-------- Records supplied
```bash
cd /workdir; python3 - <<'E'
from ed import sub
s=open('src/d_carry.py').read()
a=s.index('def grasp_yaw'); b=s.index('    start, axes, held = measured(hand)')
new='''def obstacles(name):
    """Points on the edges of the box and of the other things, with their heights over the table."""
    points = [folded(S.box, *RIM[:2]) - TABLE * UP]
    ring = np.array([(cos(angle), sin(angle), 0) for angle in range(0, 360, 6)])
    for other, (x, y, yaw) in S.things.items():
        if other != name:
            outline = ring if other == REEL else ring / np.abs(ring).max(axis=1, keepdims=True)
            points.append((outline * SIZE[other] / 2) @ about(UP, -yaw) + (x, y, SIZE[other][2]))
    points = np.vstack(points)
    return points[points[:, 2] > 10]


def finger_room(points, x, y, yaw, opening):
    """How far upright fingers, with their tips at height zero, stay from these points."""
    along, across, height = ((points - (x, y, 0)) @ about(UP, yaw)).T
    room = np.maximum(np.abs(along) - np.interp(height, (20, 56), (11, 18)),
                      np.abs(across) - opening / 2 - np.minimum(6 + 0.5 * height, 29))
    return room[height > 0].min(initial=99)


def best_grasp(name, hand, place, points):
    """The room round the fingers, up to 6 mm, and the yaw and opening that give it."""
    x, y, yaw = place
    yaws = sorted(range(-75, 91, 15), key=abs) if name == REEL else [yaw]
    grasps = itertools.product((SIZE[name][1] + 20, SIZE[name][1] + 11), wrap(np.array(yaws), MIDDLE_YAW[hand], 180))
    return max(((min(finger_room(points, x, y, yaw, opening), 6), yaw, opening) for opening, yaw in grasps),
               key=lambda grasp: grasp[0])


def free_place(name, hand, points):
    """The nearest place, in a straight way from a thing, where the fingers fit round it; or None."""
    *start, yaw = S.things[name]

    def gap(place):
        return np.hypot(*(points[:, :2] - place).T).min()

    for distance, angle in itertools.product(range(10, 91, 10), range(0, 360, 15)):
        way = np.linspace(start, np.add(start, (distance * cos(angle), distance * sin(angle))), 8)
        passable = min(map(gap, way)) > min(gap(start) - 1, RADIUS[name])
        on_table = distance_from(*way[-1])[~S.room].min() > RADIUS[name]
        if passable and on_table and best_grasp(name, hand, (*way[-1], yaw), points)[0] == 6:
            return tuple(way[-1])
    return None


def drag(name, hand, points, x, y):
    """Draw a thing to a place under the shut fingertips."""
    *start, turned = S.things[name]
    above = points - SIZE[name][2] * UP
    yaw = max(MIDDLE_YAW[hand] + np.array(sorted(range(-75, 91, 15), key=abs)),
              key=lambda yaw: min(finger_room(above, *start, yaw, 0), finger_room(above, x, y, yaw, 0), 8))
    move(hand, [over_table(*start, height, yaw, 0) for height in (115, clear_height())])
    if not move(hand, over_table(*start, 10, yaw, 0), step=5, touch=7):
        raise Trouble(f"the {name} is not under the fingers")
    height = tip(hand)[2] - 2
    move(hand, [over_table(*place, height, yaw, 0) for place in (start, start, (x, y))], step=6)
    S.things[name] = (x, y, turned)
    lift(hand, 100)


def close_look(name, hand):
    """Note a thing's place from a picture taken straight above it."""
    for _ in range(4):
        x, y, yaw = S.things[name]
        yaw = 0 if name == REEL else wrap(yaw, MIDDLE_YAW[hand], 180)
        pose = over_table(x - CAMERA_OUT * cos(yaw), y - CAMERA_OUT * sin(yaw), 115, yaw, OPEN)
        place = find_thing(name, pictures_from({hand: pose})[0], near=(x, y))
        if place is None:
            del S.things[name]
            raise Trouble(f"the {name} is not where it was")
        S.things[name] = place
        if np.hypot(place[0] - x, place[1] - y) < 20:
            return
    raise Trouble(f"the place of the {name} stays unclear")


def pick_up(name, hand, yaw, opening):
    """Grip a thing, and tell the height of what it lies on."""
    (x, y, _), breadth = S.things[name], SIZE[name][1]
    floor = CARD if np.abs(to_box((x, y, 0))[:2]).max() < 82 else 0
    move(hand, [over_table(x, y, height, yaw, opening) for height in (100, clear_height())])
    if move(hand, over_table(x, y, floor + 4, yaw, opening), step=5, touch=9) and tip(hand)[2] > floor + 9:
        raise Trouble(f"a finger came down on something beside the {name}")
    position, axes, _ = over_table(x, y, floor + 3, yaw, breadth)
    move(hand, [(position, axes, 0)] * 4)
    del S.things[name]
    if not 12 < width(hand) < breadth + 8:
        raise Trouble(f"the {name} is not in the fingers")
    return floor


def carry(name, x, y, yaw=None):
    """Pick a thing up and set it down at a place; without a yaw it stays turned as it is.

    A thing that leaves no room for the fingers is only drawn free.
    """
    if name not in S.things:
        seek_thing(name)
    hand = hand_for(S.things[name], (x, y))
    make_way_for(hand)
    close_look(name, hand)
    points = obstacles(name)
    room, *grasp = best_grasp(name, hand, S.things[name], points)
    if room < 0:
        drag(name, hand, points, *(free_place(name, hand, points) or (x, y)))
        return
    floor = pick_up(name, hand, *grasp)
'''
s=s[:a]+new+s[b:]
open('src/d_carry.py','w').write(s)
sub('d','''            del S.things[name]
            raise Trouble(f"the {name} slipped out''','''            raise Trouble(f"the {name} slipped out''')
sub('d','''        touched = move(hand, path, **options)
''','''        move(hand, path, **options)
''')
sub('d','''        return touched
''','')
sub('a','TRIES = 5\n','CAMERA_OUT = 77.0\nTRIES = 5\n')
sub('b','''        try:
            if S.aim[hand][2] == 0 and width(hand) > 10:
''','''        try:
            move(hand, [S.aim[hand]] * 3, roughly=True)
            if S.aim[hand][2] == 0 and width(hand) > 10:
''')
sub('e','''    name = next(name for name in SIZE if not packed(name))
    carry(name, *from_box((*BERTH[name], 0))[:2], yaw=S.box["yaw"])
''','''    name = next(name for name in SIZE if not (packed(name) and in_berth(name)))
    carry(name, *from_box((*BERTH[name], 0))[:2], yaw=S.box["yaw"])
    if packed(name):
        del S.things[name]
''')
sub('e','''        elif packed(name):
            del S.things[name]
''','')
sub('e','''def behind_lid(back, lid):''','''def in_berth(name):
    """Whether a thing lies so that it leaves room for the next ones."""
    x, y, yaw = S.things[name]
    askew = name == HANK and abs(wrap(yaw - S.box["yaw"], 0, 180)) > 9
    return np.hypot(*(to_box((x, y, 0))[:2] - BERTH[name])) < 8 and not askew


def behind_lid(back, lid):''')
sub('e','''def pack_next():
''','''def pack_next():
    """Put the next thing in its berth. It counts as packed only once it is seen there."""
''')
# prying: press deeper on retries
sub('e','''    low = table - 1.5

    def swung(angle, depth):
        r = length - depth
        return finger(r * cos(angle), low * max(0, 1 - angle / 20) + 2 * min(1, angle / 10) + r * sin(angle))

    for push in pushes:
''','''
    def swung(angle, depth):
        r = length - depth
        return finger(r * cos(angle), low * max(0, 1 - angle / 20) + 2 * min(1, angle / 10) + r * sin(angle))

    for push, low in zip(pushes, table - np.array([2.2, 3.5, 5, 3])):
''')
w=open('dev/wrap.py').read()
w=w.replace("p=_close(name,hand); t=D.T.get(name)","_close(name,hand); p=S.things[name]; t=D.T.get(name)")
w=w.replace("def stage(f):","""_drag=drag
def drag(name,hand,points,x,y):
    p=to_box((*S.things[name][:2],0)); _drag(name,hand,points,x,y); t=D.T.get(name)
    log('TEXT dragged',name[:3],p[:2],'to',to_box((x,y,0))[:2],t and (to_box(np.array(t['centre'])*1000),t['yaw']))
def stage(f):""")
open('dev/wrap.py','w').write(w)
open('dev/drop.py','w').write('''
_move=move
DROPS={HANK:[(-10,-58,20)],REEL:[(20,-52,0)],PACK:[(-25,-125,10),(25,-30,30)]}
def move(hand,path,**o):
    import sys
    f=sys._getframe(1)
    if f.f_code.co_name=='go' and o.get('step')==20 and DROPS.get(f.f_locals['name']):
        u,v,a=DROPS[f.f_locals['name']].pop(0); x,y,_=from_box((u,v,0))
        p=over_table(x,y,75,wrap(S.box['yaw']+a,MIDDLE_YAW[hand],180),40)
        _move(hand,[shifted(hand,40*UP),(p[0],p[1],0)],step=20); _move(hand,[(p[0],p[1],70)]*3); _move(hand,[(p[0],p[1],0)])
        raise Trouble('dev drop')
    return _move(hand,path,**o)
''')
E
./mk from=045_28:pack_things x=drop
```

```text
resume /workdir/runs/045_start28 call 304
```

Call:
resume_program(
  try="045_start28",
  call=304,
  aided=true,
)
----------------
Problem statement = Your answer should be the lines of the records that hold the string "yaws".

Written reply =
    yaws = sorted(range(-75, 91, 15), key=abs) if name == REEL else [yaw]
    grasps = itertools.product((SIZE[name][1] + 20, SIZE[name][1] + 11), wrap(np.array(yaws), MIDDLE_YAW[hand], 180))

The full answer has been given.